Others we see at a remove.  The League perhaps changes the least of any group or faction; their desire for hidden power and wealth remains mostly constant throughout the series and here in The Sacred Band serves as a counter-example of the moral epiphanies that others experience.  The Auldek are much more complex than the superhuman, cool, distant portrayals found in The Other Lands.  As the story here progresses, their motivations become more understandable even if the root cause is still deplorable.  The Santoth are revealed to be much different than how they appeared in Acacia.  At first, their change was puzzling before more information revealed just how subtly Durham had established their characters and motivations in the first volume.

With this disparate set of characters, it would have been relatively easy for Durham to have set up a black/white, good/evil dichotomy and let the two forces battle it out.  He does not do this.  Although there is some fighting and although there is some suffering and loss of life through external conflict, the main struggle is internalized and reveals itself in little passages such as the quote involving Dariel and a mystic who haunts the remains of an ancient castle.  How does one combat indifference and casual cruelty?  For some, the answer likes in the creation of new, voluntary bonds that shatter the old chains, forming "sacred bands" that are stronger because people give freely of their own volition rather than having their lives and souls taken from them.  For others, it is the admission that they do not and cannot run the show and that advancement is made by submission to this rather than fighting against the realization that one cannot reform others if s/he cannot accept self-reformation.

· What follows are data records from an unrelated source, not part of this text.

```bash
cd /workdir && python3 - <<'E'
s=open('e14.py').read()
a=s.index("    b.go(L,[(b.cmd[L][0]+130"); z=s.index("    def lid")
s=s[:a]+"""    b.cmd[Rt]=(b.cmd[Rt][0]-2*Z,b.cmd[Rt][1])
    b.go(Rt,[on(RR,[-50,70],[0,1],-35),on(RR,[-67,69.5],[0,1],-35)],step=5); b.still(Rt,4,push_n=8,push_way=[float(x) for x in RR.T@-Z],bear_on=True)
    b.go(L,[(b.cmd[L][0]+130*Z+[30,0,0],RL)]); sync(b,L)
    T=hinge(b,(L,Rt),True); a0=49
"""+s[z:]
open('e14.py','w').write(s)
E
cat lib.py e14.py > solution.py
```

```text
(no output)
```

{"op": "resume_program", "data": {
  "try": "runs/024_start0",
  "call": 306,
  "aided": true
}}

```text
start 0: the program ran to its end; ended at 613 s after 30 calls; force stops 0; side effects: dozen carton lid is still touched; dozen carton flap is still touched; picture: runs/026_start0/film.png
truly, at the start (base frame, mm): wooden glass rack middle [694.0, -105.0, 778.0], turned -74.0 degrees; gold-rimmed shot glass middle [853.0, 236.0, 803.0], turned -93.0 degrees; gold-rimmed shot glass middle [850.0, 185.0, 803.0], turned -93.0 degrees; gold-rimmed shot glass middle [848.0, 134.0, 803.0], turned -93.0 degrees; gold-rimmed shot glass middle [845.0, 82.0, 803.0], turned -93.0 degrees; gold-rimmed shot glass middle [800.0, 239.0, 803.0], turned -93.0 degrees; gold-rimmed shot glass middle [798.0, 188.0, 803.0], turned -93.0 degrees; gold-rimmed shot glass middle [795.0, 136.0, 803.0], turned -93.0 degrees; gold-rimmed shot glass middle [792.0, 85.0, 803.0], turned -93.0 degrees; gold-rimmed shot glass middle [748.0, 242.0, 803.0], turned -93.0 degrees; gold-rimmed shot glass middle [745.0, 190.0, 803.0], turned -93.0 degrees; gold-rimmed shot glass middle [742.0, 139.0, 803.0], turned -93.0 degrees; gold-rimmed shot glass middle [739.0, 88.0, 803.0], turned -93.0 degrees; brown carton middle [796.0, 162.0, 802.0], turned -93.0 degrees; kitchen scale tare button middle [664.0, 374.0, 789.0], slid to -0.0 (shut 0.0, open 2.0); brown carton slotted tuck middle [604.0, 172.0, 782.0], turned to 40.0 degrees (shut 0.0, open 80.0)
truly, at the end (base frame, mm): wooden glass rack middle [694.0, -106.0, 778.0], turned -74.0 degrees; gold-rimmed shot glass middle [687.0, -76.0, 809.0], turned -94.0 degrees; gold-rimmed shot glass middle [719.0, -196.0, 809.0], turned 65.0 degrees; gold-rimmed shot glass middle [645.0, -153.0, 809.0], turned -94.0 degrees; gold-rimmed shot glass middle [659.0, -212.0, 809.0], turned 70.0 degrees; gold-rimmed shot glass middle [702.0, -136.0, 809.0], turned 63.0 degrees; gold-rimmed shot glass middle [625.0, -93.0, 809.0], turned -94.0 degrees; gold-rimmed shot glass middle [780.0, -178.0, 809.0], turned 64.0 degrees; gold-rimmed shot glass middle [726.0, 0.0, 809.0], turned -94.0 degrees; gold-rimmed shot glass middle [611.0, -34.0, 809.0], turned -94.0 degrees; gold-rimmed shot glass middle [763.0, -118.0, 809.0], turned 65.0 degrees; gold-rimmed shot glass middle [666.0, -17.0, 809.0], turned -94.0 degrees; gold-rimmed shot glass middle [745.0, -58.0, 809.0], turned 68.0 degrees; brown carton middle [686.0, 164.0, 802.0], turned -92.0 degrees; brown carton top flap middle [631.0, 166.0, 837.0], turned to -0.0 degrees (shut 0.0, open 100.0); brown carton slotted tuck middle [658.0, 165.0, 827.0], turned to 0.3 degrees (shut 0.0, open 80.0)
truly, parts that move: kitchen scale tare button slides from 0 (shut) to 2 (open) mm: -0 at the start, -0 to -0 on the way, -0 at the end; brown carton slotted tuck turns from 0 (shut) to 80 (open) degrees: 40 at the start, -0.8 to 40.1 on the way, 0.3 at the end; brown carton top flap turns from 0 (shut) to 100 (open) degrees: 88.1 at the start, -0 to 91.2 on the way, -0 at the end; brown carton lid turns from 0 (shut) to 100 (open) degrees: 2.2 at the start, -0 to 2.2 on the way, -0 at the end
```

Durham rarely rings a false note during the course of The Sacred Band.  Characters that might have seemed oddly cold and distant in the first volume have by the end of the third gained a depth of character and voice that is rarely found in epic fantasies and is not that common in other, more character-oriented literary genres.  The final pages bring full circle the promise of the earlier volumes, making The Sacred Band one of the most satisfying and fulfilling epic fantasy conclusions that I have read in recent years.  The Sacred Band is easily one of the best 2011 epic fantasy releases and it is one that I highly recommend to readers here.